Kennady Diamonds reported that it has discovered the first kimberlite at the Kennady North diamond project. The company identified new kimberlite at a geophysical target situated in Faraday Lake that is on trend between the Kelvin and Faraday kimberlites.
The company drilled an incline hole from shore that cut kimberlite at about 47 m of down-hole depth and this hole has continuously intercepted kimberlite towards the present depth of about 169 m. Kennedy has halted the drill program to study the drill hole and the campaign will restart and continue till the hole leaves kimberlite.
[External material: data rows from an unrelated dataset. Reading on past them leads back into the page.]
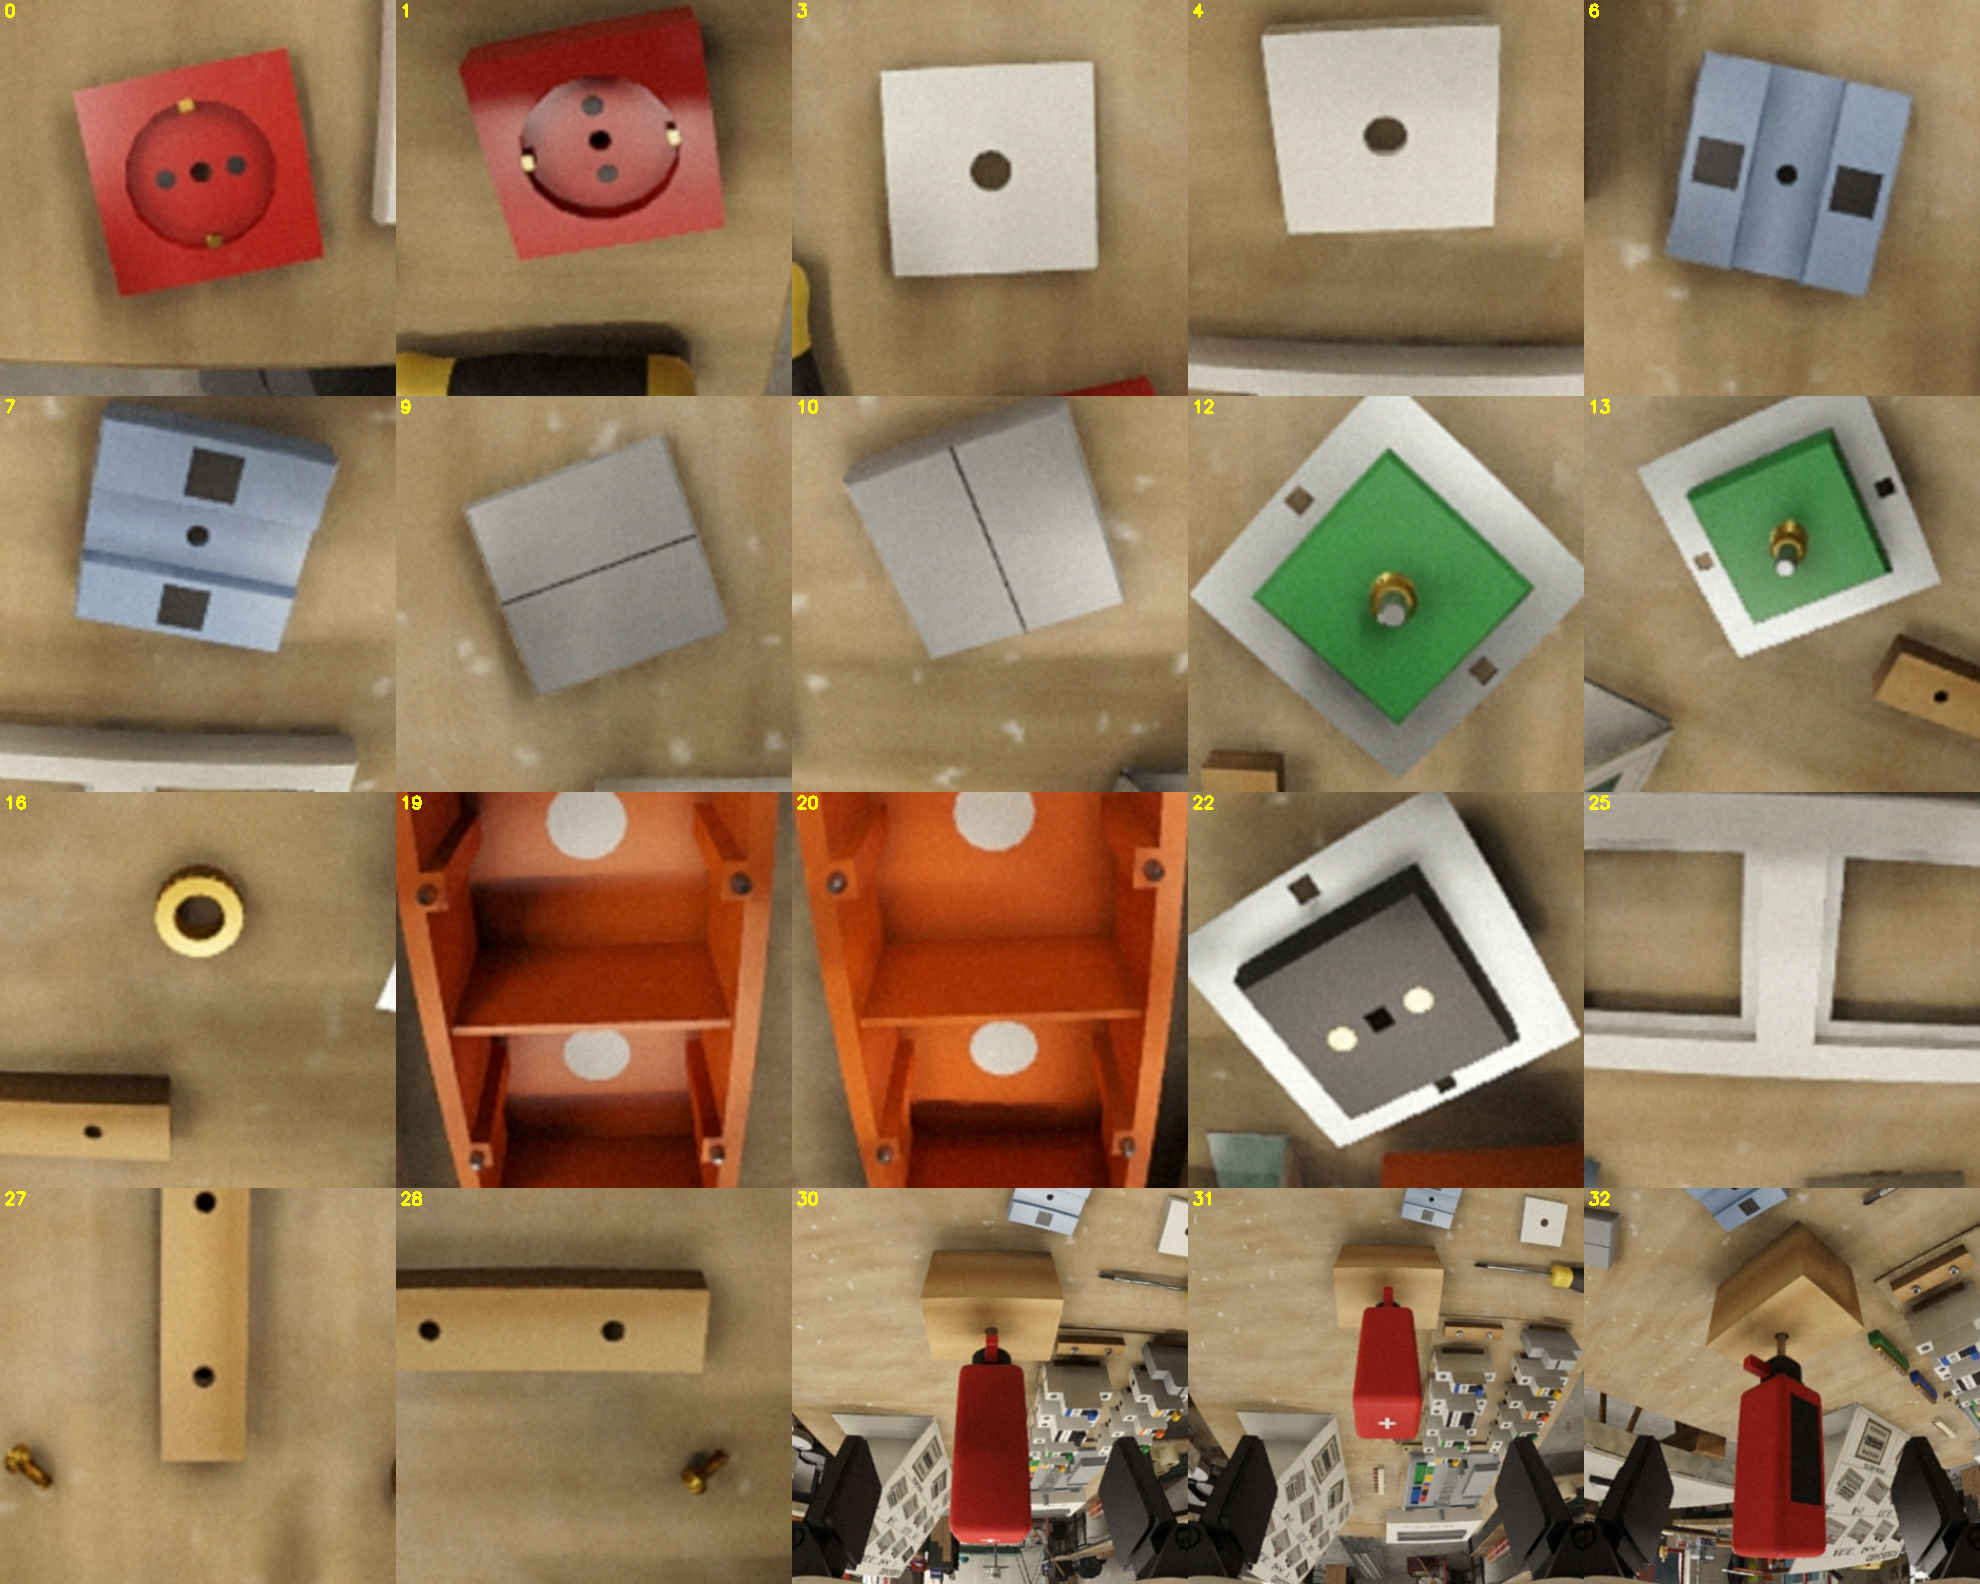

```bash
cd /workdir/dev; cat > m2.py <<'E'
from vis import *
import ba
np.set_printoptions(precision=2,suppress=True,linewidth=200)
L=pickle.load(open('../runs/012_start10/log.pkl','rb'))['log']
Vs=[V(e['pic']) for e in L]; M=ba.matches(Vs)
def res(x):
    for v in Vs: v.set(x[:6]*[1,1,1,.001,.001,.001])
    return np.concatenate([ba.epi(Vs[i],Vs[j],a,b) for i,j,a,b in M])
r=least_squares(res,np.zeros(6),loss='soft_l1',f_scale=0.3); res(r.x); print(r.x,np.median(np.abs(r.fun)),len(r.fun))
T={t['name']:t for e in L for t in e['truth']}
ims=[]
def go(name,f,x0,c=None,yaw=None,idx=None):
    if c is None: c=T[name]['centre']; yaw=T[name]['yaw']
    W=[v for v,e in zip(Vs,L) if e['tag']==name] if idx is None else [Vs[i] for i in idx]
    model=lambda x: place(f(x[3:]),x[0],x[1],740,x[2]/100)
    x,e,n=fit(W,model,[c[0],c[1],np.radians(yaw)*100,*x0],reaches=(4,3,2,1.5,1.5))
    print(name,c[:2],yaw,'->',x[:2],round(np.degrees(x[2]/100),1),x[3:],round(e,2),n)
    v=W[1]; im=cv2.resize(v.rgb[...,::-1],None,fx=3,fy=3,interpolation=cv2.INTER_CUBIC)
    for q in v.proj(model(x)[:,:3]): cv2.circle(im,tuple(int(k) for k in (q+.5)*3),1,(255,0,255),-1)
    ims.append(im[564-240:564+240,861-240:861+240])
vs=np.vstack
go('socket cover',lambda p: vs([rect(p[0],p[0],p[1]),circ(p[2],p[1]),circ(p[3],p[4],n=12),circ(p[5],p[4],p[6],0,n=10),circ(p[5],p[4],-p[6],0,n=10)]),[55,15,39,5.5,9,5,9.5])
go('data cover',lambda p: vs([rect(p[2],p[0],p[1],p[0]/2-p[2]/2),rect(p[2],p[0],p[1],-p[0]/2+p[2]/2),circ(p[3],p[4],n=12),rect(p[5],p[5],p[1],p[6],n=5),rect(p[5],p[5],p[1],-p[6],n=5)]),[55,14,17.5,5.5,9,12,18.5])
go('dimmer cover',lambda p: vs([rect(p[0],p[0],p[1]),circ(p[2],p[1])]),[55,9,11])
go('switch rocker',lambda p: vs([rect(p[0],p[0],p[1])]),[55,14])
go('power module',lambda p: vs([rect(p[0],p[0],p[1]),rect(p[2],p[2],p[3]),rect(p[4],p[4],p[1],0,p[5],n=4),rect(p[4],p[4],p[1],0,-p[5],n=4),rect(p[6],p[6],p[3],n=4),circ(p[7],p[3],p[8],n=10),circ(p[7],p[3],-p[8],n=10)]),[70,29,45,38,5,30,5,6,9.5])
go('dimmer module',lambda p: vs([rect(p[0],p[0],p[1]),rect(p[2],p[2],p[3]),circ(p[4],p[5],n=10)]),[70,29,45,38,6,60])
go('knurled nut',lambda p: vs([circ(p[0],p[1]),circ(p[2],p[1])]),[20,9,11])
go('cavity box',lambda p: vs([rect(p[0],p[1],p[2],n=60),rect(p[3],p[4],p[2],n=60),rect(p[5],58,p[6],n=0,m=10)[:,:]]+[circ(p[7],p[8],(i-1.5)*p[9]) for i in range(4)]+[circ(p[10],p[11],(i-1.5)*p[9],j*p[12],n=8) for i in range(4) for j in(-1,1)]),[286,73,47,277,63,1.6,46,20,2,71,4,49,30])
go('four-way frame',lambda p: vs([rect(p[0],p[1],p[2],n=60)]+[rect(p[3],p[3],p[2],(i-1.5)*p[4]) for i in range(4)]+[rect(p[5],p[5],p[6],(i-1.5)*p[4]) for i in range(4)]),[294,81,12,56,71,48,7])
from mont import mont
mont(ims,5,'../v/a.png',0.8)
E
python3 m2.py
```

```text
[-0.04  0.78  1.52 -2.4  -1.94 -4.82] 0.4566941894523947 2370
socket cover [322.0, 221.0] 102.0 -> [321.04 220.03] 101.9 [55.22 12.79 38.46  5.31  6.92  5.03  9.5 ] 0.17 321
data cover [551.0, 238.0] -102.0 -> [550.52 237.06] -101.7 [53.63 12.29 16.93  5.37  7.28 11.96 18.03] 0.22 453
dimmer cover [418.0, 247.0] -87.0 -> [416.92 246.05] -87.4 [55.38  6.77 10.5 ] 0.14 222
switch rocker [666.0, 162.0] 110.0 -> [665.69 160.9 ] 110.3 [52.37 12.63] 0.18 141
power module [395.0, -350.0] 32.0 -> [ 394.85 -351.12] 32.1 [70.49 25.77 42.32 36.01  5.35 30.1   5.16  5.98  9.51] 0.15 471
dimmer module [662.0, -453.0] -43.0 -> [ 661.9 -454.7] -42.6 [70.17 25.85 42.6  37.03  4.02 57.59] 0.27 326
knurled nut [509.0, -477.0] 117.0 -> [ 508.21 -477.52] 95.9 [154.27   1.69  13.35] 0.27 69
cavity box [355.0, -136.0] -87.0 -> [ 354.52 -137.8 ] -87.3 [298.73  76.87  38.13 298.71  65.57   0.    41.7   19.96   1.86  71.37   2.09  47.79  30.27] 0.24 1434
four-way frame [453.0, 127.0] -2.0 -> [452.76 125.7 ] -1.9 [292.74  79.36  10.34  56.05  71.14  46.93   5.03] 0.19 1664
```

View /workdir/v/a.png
Patrick Evans, Kennady Diamonds’ Chief Executive Officer stated that the company is encouraged over the discovery of the first new kimberlite at the project within 10 days of the commencement of the summer drilling campaign. The company made an extensive intercept along a corridor, containing kimberlite, which houses popular diamond-bearing kimberlites.
As part of the 2012summer drilling campaign, the company has mobilized two drilling rigs to the Kennady North project, wherein one rig targeted drilling along the Kelvin-Faraday corridor, while the second rig targeted about 12 freshly identified high-priority geophysical target areas.
Mr. Evans commented that the company is examining fresh geophysical target areas that have close similarity to the popular kimberlites found at Kennady North and the adjacent Gahcho Kué JV between Mountain Province Diamonds and De Beers Canada. Mountain Province has discovered 55 recent geophysical target areas at the Gahcho Kué JV, in which about 40 targets have been categorized as high priority.